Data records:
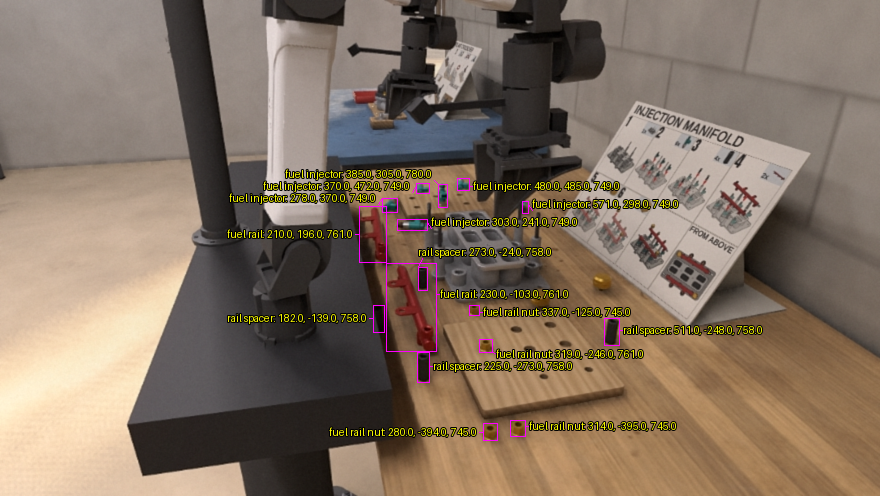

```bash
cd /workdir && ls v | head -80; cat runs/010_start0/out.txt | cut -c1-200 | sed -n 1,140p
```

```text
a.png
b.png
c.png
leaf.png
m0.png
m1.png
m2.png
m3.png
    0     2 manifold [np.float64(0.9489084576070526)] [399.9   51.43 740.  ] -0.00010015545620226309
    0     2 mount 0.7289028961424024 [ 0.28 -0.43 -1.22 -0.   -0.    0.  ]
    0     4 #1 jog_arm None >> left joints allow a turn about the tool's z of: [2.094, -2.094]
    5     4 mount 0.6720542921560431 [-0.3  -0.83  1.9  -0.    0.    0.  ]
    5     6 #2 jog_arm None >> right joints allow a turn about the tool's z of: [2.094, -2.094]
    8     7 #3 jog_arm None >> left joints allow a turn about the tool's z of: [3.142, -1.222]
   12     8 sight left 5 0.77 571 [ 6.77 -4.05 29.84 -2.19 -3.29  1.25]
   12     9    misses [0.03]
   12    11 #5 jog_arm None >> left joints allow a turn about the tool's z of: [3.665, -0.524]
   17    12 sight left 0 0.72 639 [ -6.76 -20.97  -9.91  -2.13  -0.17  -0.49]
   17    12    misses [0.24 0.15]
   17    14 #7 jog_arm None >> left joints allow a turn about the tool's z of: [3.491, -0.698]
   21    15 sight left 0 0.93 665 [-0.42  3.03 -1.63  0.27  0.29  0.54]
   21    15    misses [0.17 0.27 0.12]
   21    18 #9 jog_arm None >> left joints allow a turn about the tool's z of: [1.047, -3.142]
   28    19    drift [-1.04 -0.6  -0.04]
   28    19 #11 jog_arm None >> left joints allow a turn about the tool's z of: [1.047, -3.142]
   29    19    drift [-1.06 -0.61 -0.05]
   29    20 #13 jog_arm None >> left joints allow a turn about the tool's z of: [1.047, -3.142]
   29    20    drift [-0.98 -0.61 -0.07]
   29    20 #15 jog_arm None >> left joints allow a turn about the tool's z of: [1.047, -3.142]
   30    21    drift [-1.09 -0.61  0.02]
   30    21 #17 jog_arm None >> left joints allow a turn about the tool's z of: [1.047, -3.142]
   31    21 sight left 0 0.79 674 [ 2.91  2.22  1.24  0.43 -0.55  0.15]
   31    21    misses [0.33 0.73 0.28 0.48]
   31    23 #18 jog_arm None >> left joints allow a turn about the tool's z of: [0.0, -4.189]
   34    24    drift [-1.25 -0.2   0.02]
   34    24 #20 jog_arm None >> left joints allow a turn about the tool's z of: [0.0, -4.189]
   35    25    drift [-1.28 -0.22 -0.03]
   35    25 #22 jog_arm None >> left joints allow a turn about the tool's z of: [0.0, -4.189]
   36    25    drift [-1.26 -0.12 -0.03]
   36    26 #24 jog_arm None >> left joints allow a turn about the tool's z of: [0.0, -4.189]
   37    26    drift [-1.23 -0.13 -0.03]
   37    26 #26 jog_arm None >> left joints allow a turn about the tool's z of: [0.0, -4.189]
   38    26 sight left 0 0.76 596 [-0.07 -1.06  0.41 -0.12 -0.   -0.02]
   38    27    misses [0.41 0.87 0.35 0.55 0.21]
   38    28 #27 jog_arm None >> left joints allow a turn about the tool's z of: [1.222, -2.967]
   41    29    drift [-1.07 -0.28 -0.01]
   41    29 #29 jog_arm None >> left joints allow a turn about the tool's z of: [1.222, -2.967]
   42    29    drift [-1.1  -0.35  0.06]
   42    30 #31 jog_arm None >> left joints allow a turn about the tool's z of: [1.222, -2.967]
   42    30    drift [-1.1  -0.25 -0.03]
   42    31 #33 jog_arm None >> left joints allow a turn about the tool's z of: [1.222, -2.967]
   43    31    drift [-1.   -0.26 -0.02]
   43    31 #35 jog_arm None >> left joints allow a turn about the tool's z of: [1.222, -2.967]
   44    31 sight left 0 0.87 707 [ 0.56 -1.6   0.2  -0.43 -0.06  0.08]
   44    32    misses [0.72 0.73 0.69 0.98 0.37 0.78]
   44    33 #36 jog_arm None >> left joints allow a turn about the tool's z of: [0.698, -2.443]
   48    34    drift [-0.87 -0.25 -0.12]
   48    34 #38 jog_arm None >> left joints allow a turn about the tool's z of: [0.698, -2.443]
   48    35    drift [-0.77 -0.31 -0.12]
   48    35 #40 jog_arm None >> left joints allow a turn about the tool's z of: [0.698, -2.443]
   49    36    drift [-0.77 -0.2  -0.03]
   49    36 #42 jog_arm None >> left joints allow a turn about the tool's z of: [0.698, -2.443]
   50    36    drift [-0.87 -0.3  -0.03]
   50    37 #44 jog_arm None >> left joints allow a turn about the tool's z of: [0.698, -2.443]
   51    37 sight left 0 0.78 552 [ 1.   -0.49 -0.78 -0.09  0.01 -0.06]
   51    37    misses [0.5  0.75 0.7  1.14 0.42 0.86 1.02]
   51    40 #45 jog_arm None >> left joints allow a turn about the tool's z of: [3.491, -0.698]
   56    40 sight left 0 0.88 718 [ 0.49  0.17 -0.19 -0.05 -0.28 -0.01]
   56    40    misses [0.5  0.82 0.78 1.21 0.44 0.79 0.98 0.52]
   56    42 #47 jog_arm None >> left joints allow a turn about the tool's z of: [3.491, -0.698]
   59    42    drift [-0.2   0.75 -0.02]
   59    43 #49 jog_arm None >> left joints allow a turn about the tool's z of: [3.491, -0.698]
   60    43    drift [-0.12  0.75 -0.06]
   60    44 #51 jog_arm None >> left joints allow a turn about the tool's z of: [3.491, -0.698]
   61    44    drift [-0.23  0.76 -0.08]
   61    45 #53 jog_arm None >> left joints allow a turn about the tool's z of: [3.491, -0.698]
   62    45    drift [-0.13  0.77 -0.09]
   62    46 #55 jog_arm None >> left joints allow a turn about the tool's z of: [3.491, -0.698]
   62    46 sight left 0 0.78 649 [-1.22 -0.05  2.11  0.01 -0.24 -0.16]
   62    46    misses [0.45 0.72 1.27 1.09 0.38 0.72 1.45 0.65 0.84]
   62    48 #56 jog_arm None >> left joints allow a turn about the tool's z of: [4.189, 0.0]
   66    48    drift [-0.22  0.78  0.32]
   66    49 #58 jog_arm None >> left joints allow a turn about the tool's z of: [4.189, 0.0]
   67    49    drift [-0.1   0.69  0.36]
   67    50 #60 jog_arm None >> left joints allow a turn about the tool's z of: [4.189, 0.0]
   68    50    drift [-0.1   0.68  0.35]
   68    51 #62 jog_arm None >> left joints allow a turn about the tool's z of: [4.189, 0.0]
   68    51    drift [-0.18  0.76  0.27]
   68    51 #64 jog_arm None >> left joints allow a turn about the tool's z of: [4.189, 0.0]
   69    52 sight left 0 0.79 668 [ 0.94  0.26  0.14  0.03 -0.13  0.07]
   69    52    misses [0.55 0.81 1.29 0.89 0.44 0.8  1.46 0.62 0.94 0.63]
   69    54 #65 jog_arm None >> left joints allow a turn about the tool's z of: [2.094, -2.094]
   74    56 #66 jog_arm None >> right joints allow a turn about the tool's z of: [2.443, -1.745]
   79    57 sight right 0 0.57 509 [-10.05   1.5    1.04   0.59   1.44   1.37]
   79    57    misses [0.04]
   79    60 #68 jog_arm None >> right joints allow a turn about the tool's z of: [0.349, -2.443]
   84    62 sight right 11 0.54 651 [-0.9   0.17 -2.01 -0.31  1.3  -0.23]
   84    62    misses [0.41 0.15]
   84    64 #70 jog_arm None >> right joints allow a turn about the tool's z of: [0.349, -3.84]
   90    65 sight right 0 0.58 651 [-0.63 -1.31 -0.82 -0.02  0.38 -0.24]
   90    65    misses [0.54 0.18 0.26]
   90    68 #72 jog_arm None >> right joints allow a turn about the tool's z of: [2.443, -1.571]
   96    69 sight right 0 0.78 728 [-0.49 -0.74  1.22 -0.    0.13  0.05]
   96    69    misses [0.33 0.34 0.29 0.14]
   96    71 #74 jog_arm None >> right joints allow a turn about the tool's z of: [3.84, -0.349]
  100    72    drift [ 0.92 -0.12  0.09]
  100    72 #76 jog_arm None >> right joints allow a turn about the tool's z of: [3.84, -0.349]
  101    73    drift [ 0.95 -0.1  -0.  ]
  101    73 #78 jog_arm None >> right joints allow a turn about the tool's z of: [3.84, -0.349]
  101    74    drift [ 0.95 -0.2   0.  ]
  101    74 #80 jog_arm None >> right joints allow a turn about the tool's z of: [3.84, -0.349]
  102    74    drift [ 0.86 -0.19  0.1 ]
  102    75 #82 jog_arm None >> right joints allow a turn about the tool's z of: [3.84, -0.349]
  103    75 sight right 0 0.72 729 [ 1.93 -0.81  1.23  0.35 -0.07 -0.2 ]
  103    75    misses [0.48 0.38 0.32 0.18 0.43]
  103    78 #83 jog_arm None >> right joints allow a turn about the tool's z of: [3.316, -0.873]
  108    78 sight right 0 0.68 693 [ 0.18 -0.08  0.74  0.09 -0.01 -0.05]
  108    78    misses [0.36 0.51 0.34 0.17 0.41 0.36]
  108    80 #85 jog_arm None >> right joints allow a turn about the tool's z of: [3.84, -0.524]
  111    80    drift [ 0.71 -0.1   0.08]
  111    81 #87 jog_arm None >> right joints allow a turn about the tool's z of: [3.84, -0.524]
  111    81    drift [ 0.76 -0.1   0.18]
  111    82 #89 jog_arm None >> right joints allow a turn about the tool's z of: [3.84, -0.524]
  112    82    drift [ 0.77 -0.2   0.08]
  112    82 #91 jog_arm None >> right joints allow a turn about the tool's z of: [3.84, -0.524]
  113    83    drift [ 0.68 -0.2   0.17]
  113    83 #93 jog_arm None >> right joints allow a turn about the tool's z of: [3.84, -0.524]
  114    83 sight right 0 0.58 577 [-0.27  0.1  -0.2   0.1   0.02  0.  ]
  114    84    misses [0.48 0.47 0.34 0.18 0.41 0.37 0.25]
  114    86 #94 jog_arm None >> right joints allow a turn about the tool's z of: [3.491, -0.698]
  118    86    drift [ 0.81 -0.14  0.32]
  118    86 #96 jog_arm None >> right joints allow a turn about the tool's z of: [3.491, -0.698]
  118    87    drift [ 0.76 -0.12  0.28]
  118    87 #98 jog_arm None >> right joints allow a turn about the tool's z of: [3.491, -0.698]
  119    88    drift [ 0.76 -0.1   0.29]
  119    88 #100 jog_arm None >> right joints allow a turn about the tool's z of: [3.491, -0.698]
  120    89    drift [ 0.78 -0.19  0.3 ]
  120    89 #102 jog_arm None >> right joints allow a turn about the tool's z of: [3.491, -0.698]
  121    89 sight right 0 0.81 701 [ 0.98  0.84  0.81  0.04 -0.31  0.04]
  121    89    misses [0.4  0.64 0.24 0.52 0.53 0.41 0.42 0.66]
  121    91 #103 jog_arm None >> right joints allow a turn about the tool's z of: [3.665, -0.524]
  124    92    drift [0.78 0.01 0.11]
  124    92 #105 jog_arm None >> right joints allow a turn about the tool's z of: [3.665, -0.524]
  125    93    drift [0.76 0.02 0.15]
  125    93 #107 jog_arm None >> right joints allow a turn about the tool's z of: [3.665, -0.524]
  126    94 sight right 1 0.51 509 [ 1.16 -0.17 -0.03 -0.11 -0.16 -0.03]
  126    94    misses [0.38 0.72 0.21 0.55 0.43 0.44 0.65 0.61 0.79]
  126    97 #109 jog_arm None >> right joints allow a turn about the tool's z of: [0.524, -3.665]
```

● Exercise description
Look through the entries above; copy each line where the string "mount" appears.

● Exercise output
    0     2 mount 0.7289028961424024 [ 0.28 -0.43 -1.22 -0.   -0.    0.  ]
    5     4 mount 0.6720542921560431 [-0.3  -0.83  1.9  -0.    0.    0.  ]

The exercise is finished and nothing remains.